With the moves New York has made and how those moves have positioned the Yankees as the team to beat in the AL East, traces of the improbability have returned. The Red Sox aren’t the favorites anymore, they aren’t expected to win it all. Doubt has sped past expectations on the Mass Pike and oddly enough, this is a good thing.

The Red Sox and their beards were improbable champs in 2013

The past decade and change has been a series of ups and downs for Red Sox fans, with the ups being three World Series championships. Those ups have made the downs easier to swallow, which runs counter to how they should feel. Prior to 2004, Red Sox loses truly hurt. Good God they were painful. They caused you to lose sleep, probably drink more than you should, wonder if maybe you should quit sports and start following something benign like…well, whatever it is people who don’t follow sports follow. Red Sox loses stuck with you for a few days; the big ones stuck around for weeks. The only cure was the next season, as perilous and frightening as that may seem. The only thing Red Sox fans had back then was hope. Well, that and a salty disposition that grew even saltier with each disappointing end to a season.

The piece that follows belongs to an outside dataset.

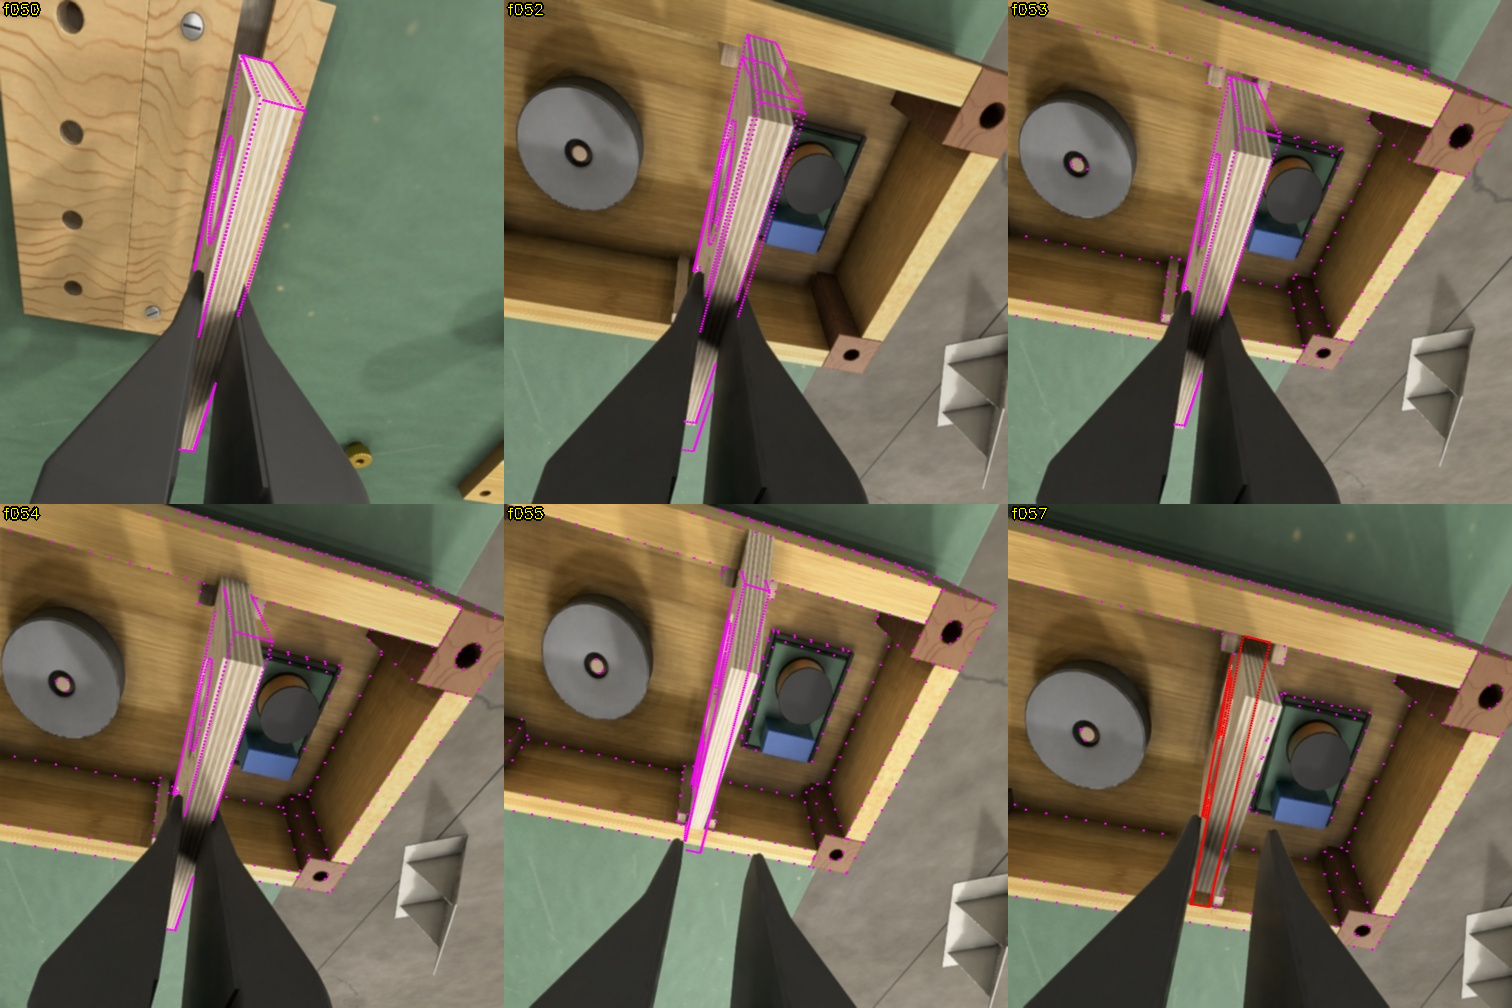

I think the Sox and their fans need to bring some of that saltiness back, some of that true born New England vitriol. As long as the Red Sox were front-runners, a team expected to be better than the rest, that disposition would be absent and in turn, victories just not as sweet. The victories wouldn’t last; they’d fade quickly into the rear-view and into the kicked up dirt and dust of another Patriots’ season.

That’s changed now thanks to the Yankees and their recent additions.

The Yankees are fielding an All Star team again, as they should, whereas the Red Sox are fielding a team of up-starts and scrappy sons of bitches. The narrative of the 2017 season has changed, the preseason predictions thrown out the window. Now, if Boston was somehow able to get past the Yankees and even make it to the World Series, it’d feel significantly better and more satisfying than it would have just a week or so ago. Everything is just as it should be in Boston, everything makes sense and everything will be okay.

Or least that’s what I’m telling myself.